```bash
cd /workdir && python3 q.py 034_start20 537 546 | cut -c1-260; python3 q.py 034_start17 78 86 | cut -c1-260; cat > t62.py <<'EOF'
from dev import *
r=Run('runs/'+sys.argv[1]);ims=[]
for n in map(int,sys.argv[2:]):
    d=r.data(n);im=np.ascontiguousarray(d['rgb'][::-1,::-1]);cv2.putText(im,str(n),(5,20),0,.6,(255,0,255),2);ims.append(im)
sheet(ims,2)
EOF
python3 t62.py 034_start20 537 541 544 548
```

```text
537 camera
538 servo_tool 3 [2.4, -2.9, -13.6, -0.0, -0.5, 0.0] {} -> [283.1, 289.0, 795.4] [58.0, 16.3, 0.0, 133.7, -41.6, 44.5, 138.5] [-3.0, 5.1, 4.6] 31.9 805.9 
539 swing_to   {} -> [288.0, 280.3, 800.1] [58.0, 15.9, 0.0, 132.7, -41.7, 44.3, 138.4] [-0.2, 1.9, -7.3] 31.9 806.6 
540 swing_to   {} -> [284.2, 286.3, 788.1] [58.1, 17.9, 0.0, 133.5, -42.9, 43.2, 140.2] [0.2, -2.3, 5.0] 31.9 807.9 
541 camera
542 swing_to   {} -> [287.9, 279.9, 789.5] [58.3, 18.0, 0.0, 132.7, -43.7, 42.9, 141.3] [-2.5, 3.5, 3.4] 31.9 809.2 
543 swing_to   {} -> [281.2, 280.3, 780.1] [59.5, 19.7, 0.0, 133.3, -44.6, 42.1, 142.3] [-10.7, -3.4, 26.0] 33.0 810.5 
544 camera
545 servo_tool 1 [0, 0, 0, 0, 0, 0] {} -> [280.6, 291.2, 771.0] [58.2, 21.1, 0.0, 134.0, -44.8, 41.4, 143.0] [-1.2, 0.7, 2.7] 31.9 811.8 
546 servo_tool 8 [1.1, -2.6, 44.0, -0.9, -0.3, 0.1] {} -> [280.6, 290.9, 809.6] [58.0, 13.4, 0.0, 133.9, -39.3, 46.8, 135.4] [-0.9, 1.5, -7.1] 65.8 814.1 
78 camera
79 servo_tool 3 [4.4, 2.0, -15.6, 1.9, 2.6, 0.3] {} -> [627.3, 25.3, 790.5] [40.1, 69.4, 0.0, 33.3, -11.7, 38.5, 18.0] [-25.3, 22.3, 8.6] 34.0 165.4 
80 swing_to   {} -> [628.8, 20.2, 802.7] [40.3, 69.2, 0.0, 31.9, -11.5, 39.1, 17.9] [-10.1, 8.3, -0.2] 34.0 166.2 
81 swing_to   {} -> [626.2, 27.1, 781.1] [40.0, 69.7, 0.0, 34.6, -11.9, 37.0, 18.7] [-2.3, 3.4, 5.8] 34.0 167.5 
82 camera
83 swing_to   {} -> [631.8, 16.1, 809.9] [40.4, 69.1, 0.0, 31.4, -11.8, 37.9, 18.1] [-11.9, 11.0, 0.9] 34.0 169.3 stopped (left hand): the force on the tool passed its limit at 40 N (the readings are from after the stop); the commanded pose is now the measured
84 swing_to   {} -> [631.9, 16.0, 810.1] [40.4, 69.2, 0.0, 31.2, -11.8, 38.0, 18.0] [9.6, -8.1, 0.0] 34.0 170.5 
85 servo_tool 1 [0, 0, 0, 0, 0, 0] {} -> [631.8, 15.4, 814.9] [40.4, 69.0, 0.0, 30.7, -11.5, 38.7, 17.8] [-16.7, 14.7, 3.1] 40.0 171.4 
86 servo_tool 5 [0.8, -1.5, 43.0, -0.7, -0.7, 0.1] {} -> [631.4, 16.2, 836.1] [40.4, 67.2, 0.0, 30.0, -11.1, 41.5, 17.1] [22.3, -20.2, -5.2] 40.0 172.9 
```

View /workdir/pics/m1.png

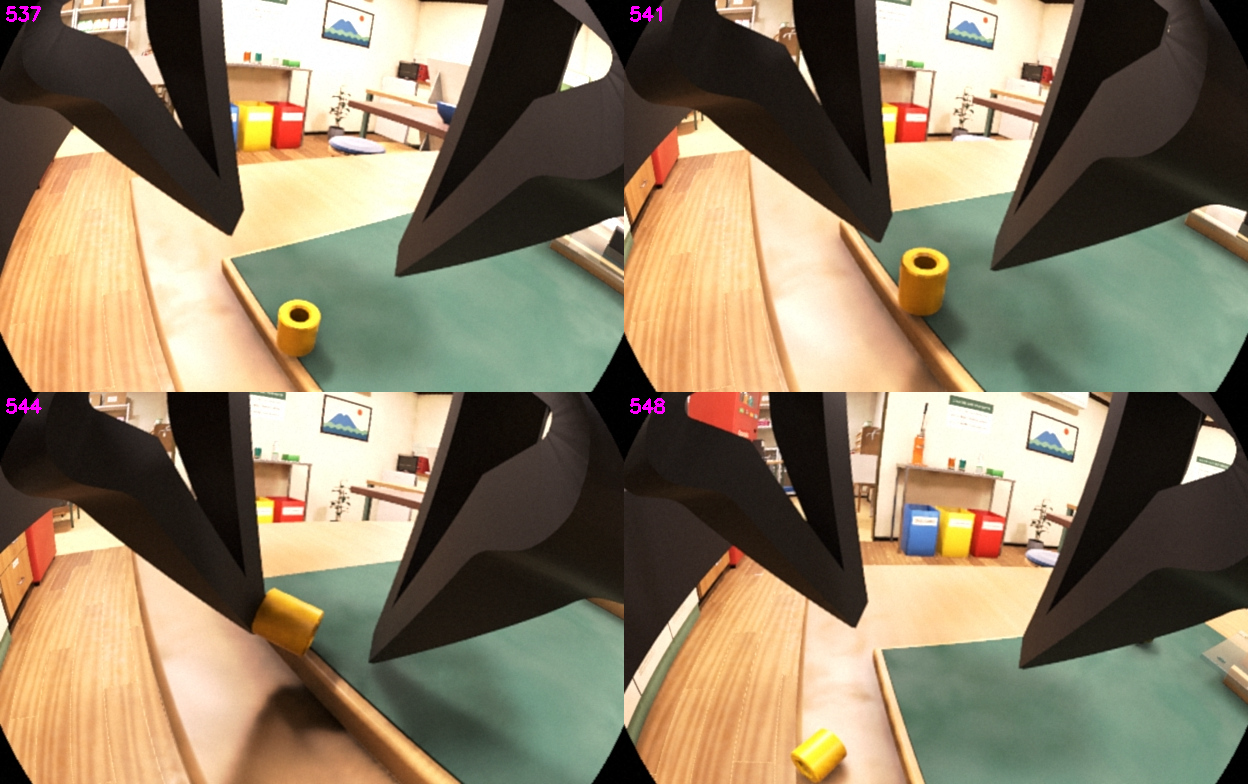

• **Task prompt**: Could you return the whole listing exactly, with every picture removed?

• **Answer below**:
```bash
cd /workdir && python3 q.py 034_start20 537 546 | cut -c1-260; python3 q.py 034_start17 78 86 | cut -c1-260; cat > t62.py <<'EOF'
from dev import *
r=Run('runs/'+sys.argv[1]);ims=[]
for n in map(int,sys.argv[2:]):
    d=r.data(n);im=np.ascontiguousarray(d['rgb'][::-1,::-1]);cv2.putText(im,str(n),(5,20),0,.6,(255,0,255),2);ims.append(im)
sheet(ims,2)
EOF
python3 t62.py 034_start20 537 541 544 548
```

```text
537 camera
538 servo_tool 3 [2.4, -2.9, -13.6, -0.0, -0.5, 0.0] {} -> [283.1, 289.0, 795.4] [58.0, 16.3, 0.0, 133.7, -41.6, 44.5, 138.5] [-3.0, 5.1, 4.6] 31.9 805.9 
539 swing_to   {} -> [288.0, 280.3, 800.1] [58.0, 15.9, 0.0, 132.7, -41.7, 44.3, 138.4] [-0.2, 1.9, -7.3] 31.9 806.6 
540 swing_to   {} -> [284.2, 286.3, 788.1] [58.1, 17.9, 0.0, 133.5, -42.9, 43.2, 140.2] [0.2, -2.3, 5.0] 31.9 807.9 
541 camera
542 swing_to   {} -> [287.9, 279.9, 789.5] [58.3, 18.0, 0.0, 132.7, -43.7, 42.9, 141.3] [-2.5, 3.5, 3.4] 31.9 809.2 
543 swing_to   {} -> [281.2, 280.3, 780.1] [59.5, 19.7, 0.0, 133.3, -44.6, 42.1, 142.3] [-10.7, -3.4, 26.0] 33.0 810.5 
544 camera
545 servo_tool 1 [0, 0, 0, 0, 0, 0] {} -> [280.6, 291.2, 771.0] [58.2, 21.1, 0.0, 134.0, -44.8, 41.4, 143.0] [-1.2, 0.7, 2.7] 31.9 811.8 
546 servo_tool 8 [1.1, -2.6, 44.0, -0.9, -0.3, 0.1] {} -> [280.6, 290.9, 809.6] [58.0, 13.4, 0.0, 133.9, -39.3, 46.8, 135.4] [-0.9, 1.5, -7.1] 65.8 814.1 
78 camera
79 servo_tool 3 [4.4, 2.0, -15.6, 1.9, 2.6, 0.3] {} -> [627.3, 25.3, 790.5] [40.1, 69.4, 0.0, 33.3, -11.7, 38.5, 18.0] [-25.3, 22.3, 8.6] 34.0 165.4 
80 swing_to   {} -> [628.8, 20.2, 802.7] [40.3, 69.2, 0.0, 31.9, -11.5, 39.1, 17.9] [-10.1, 8.3, -0.2] 34.0 166.2 
81 swing_to   {} -> [626.2, 27.1, 781.1] [40.0, 69.7, 0.0, 34.6, -11.9, 37.0, 18.7] [-2.3, 3.4, 5.8] 34.0 167.5 
82 camera
83 swing_to   {} -> [631.8, 16.1, 809.9] [40.4, 69.1, 0.0, 31.4, -11.8, 37.9, 18.1] [-11.9, 11.0, 0.9] 34.0 169.3 stopped (left hand): the force on the tool passed its limit at 40 N (the readings are from after the stop); the commanded pose is now the measured
84 swing_to   {} -> [631.9, 16.0, 810.1] [40.4, 69.2, 0.0, 31.2, -11.8, 38.0, 18.0] [9.6, -8.1, 0.0] 34.0 170.5 
85 servo_tool 1 [0, 0, 0, 0, 0, 0] {} -> [631.8, 15.4, 814.9] [40.4, 69.0, 0.0, 30.7, -11.5, 38.7, 17.8] [-16.7, 14.7, 3.1] 40.0 171.4 
86 servo_tool 5 [0.8, -1.5, 43.0, -0.7, -0.7, 0.1] {} -> [631.4, 16.2, 836.1] [40.4, 67.2, 0.0, 30.0, -11.1, 41.5, 17.1] [22.3, -20.2, -5.2] 40.0 172.9 
```

View /workdir/pics/m1.png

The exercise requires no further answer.